Bajo un cielo azul y violáceo espectacular en la Ciudad Autónoma de Buenos Aires, cientos de miles de voces se alzaron en la marcha del 3 de junio convocada por el colectivo Ni Una Menos. Desde la Plaza del Congreso hasta la casa de la expresidenta Cristina Fernández de Kirchner, la marea feminista caminó con pasos firmes y corazones enardecidos, dejando en claro que la lucha por la igualdad, la justicia y la dignidad no dará ni un paso atrás.
El aire estaba cargado de consignas escritas a mano, cada una de ellas un grito de resistencia: "Que ser mujer no nos cueste la vida", "Más que proteger a tu hija, educá a tu hijo", "No aparecen muertas, nos están asesinando". Estas frases, sostenidas con orgullo y dolor por mujeres, disidencias y también hombres cis, formaron un mosaico de demandas urgentes y verdades incómodas.
El colectivo Ni Una Menos recordó con firmeza los nombres y rostros de las 3205 mujeres asesinadas en poco más de una década en Argentina. Cada paso dado en esta marcha fue un homenaje a esas vidas arrebatadas por la violencia machista. "Cada 31 horas un varón argentino se convierte en femicida", rezaba uno de los carteles que sobresalía entre la multitud. Una verdad que incomoda pero que pone el foco sobre lo verdaderamente importante: dejar de revictimizar a las denunciantes e incluso a las víctimas fatales de femicidio por sus propias muertes o sus vivencias de abuso.
La marcha no fue un acto de memoria y de reivindicación: "Harta de que llegar a casa nos cueste la vida", decía otro de los carteles. Las calles, iluminadas por velitas violetas, vinchas multicuolores y el glitter de las adolescentes que se reunieron en las inmediaciones de la Plaza de los Dos Congresos hacía un contraste directo con el verde militar y el azul marino que portaban oficiales de Gendarmería y Policía Federal que, armados con cascos y escudos rodeaban el Palacio Legislativo... una muestra clara del protocolo antipiquetes que fundó Patricia Bullrich pero que esta vez no se puso en marcha.
El documento final leído en el acto central no dejó lugar a dudas. Ni Una Menos exigió la liberación inmediata de Cristina Fernández de Kirchner y Milagro Sala, denunciando la persecución judicial y política que ambas enfrentan: "Rechazamos la utilización del Poder Judicial como herramienta de disciplinamiento", leyeron con voz firme la cantante Cazzu y la actriz Thelma Fardín.
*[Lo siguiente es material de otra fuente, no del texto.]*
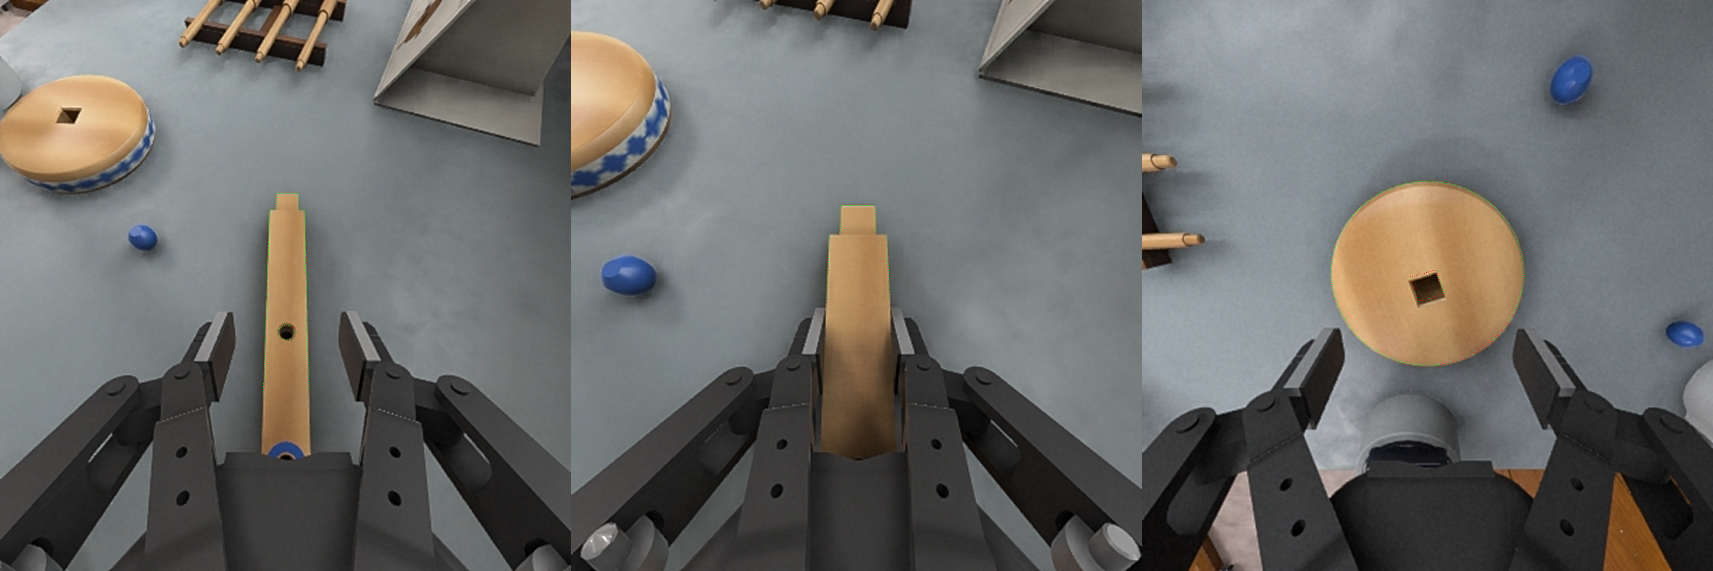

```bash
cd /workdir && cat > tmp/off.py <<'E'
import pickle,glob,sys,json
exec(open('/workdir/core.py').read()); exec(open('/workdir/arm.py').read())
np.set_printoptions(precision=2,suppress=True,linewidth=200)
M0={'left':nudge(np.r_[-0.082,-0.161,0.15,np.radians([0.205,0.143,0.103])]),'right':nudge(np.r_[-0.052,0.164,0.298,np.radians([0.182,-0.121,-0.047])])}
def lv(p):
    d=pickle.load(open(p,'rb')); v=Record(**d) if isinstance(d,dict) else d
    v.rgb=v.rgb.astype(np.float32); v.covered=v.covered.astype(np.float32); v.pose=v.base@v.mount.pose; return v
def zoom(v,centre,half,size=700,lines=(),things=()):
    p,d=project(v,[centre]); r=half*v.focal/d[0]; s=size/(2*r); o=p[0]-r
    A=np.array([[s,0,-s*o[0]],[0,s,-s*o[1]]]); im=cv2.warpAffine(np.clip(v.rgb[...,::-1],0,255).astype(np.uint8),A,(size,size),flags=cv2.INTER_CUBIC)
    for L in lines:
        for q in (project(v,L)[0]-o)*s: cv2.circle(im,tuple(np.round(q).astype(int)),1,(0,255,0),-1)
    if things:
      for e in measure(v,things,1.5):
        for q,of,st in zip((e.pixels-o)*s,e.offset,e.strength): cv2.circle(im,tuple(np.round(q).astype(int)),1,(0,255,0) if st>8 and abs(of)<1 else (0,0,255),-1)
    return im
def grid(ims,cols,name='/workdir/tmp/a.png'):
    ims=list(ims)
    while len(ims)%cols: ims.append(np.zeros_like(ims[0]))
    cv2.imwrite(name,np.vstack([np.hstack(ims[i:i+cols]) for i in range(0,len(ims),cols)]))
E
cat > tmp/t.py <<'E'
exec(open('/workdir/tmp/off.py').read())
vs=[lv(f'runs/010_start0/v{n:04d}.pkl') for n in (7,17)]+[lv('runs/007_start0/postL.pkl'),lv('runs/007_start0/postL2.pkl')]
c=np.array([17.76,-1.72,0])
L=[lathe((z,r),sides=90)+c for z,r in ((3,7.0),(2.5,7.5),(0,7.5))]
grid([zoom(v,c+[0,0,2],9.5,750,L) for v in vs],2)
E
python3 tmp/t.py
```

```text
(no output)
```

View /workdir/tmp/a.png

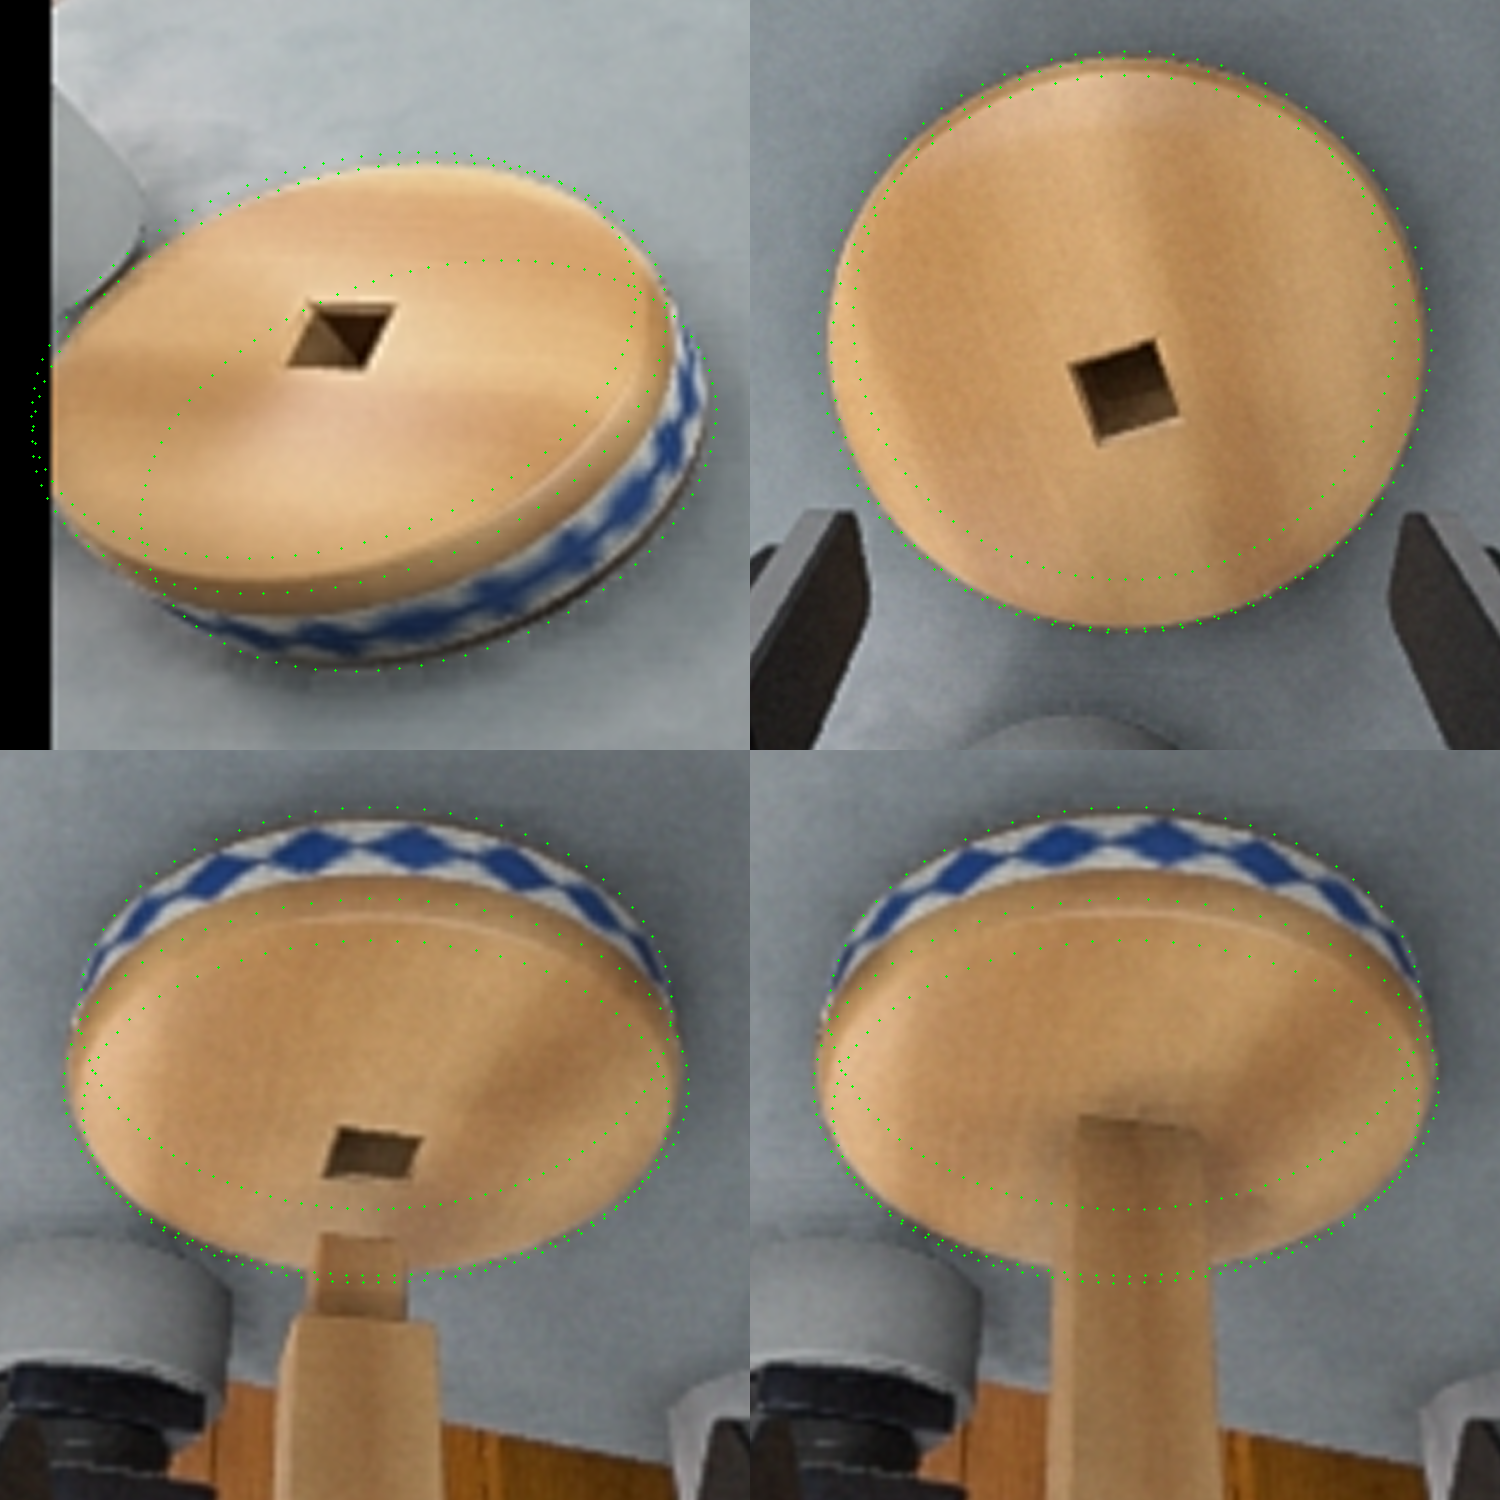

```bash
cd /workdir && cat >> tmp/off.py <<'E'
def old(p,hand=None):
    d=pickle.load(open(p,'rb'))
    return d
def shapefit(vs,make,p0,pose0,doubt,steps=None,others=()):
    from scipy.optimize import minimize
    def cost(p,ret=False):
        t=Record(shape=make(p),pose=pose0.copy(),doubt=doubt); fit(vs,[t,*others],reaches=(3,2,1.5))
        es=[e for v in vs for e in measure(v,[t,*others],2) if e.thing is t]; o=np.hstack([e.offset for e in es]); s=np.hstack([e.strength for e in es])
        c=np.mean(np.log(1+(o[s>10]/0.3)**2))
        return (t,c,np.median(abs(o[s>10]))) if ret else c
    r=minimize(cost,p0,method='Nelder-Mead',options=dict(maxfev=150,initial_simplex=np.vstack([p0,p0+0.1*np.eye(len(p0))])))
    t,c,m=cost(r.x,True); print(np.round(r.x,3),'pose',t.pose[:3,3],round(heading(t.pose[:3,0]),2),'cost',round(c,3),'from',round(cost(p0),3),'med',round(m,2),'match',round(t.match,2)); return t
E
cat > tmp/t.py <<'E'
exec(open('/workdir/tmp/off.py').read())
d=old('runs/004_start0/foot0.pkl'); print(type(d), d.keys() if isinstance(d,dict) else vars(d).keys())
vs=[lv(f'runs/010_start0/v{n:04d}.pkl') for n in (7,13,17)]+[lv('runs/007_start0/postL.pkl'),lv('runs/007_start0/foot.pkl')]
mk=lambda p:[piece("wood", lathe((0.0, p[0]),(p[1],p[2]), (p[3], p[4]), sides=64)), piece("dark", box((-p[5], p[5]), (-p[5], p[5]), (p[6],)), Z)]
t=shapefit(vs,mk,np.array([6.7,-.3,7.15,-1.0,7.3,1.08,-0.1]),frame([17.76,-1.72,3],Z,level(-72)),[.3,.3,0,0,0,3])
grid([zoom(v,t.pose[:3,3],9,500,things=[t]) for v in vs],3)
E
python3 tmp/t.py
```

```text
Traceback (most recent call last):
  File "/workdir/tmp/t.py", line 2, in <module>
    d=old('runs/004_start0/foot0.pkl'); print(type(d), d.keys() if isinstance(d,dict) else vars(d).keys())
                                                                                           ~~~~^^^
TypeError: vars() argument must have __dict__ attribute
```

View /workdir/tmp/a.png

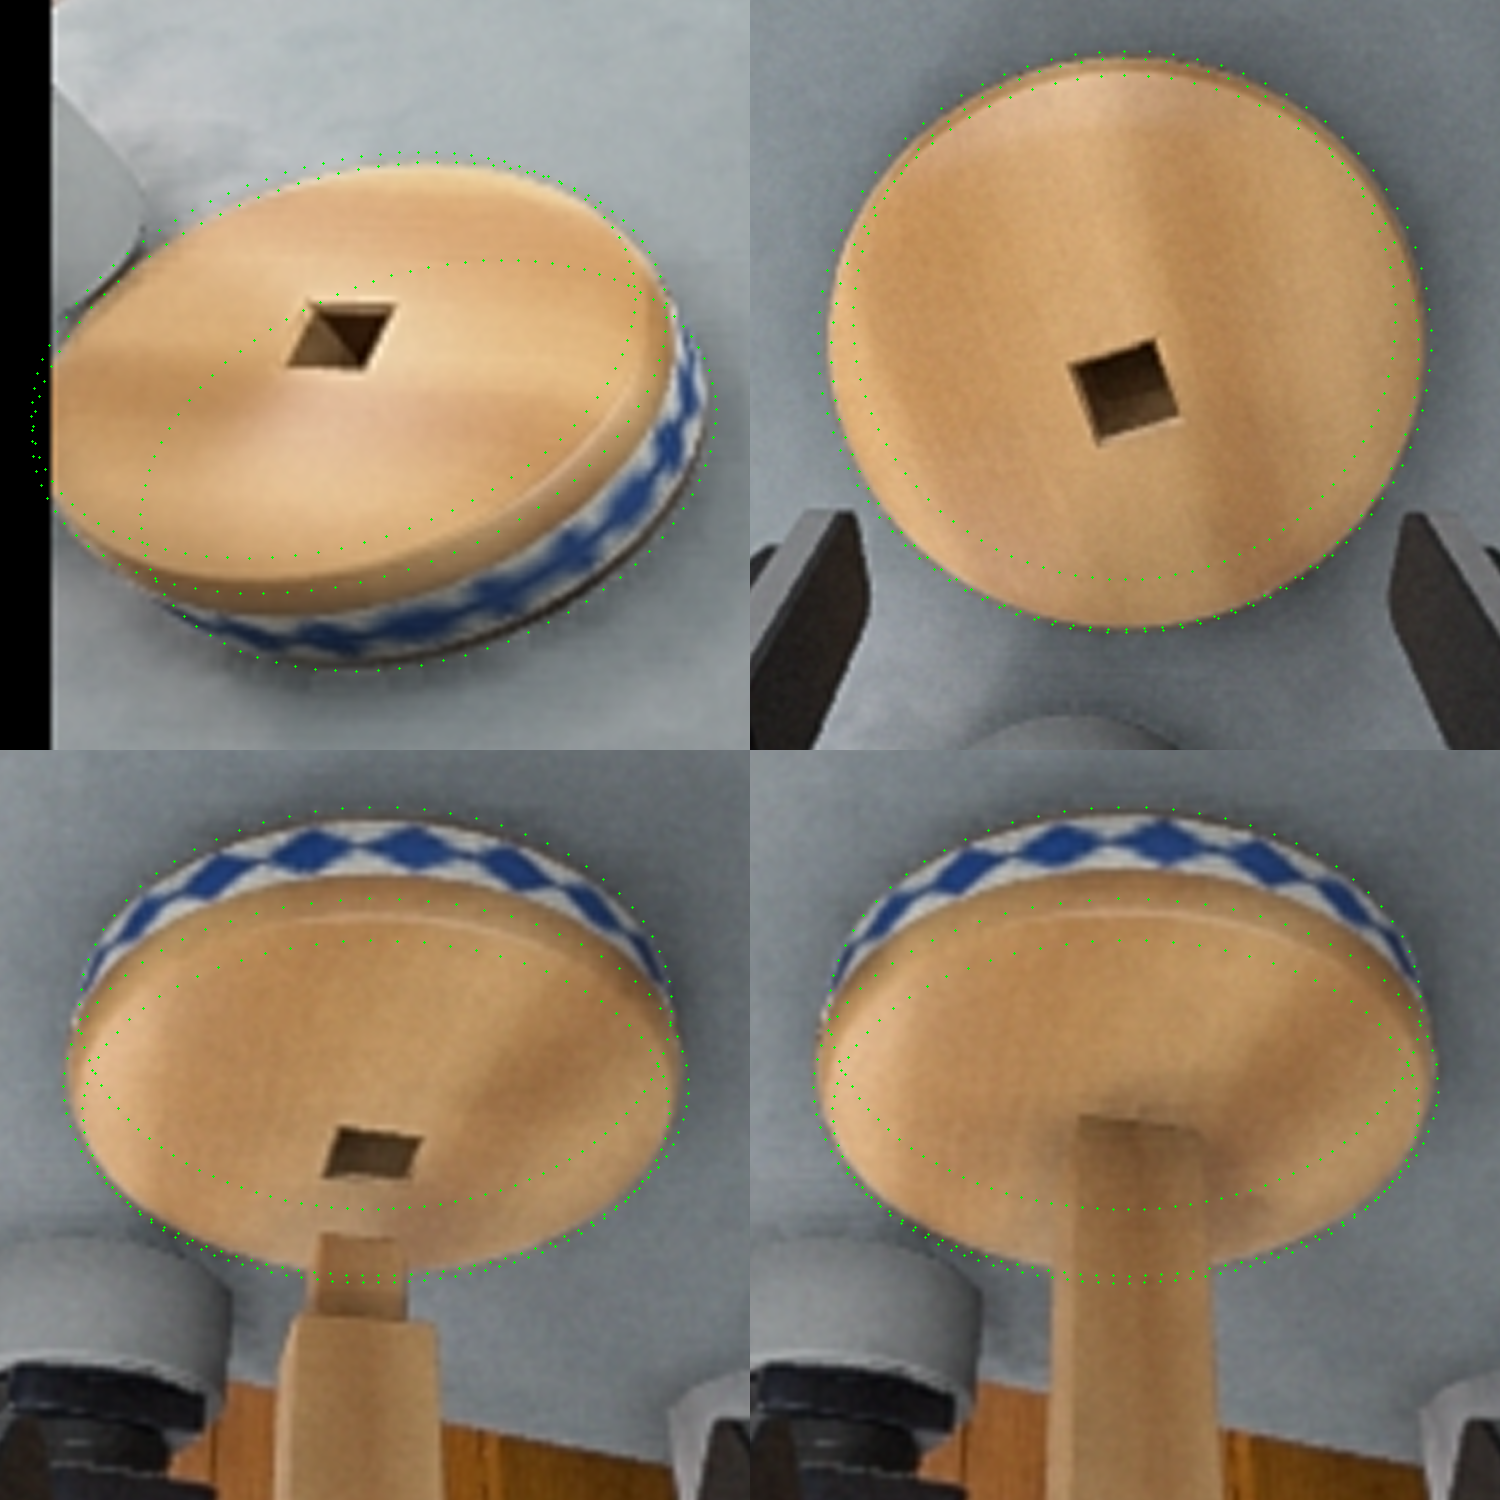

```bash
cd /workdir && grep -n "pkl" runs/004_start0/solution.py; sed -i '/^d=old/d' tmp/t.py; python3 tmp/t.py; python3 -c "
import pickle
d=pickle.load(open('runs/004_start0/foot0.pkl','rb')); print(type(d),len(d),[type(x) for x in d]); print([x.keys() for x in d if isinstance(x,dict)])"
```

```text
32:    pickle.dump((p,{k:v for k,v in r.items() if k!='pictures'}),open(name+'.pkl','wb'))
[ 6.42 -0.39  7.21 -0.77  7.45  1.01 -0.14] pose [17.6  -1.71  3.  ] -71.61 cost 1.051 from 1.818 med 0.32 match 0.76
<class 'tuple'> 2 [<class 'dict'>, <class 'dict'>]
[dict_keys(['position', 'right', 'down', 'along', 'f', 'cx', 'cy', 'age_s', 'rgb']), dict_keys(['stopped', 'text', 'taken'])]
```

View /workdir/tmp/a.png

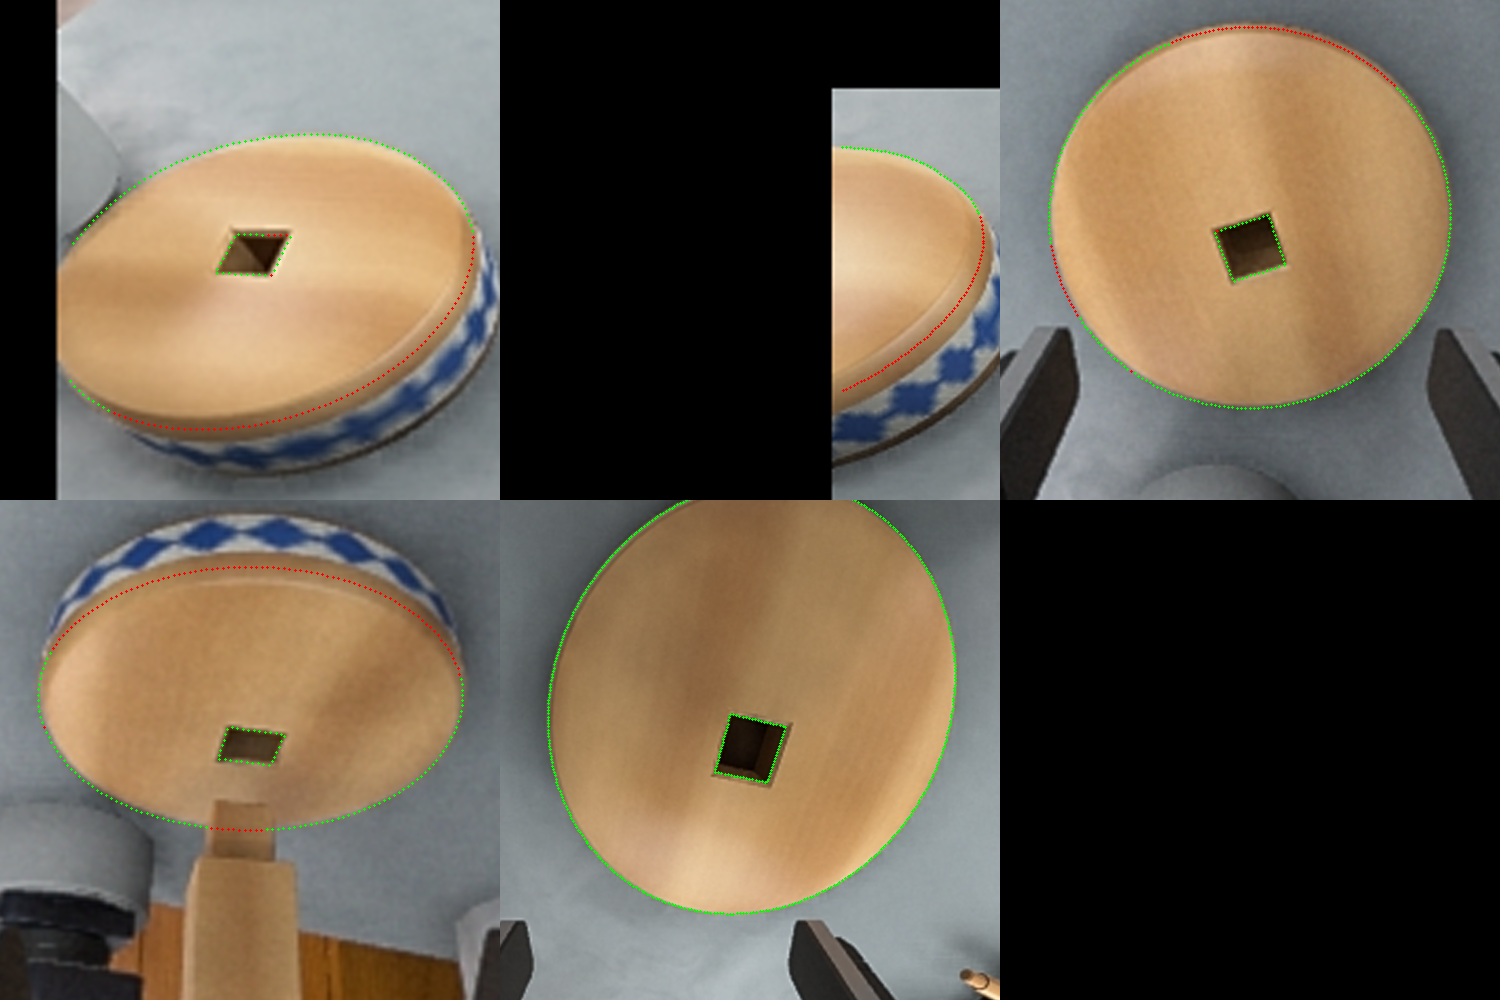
El clímax llegó cuando las miles de personas reunidas frente a San José 1111 alzaron sus miradas hacia el balcón donde Cristina Fernández apareció para saludarlas. En ese instante, el frío de la noche se disolvió entre los aplausos y el fervor popular. Una pantalla gigante proyectaba el mensaje "Feminismo con Cristina"; además, "Cristina Presidenta", coreaban las gargantas de las más peronistas, unidas en un mismo latido.
Otro de los puntos centrales del documento leído durante la jornada fue el rechazo contundente al proyecto impulsado por la senadora Carolina Losada sobre las supuestas "falsas denuncias". El colectivo denunció que esta iniciativa busca blindar a abusadores y deslegitimar las voces de quienes se atreven a alzar su verdad. "No hay falsas denuncias, faltan denuncias", advirtieron desde el escenario con una determinación que se replicó en cada esquina.
El caso de la niña Arcoiris fue uno de los más mencionados durante la marcha: "¡Arcoiris con su mamá ya!", gritaban las manifestantes al unísono, exigiendo justicia para la pequeña separada de su madre por decisión del Poder Judicial de La Rioja, pese a las denuncias de abuso sexual contra su agresor. Las historias como esta son un recordatorio doloroso pero necesario: aún queda mucho por hacer para proteger a quienes más lo necesitan.
Las calles fueron testigos de una jornada histórica que demostró, una vez más, que el feminismo es un movimiento imparable. "Somos el grito de las que ya no están", proclamaban muchos carteles, mientras otras pedían reflexionar: "Cómo puede ser que un país grita más fuerte un gol que una injusticia".
La marcha del 3J fue también una declaración épica de resistencia colectiva. Fue el eco de generaciones enteras que luchan por sus derechos y el rugido de quienes no están dispuestas a retroceder ni un paso más. Porque como decía otro cartel: "Nos vamos a pasar tres pueblos y muchos más".
El mensaje fue claro: no habrá paz sin justicia. No habrá silencio frente a la violencia machista ni frente a la persecución política. El feminismo es revolución, es memoria, es presente y es futuro. Porque América Latina será toda feminista. Y porque no se dejará de luchar hasta que nunca más haya Ni Una Menos.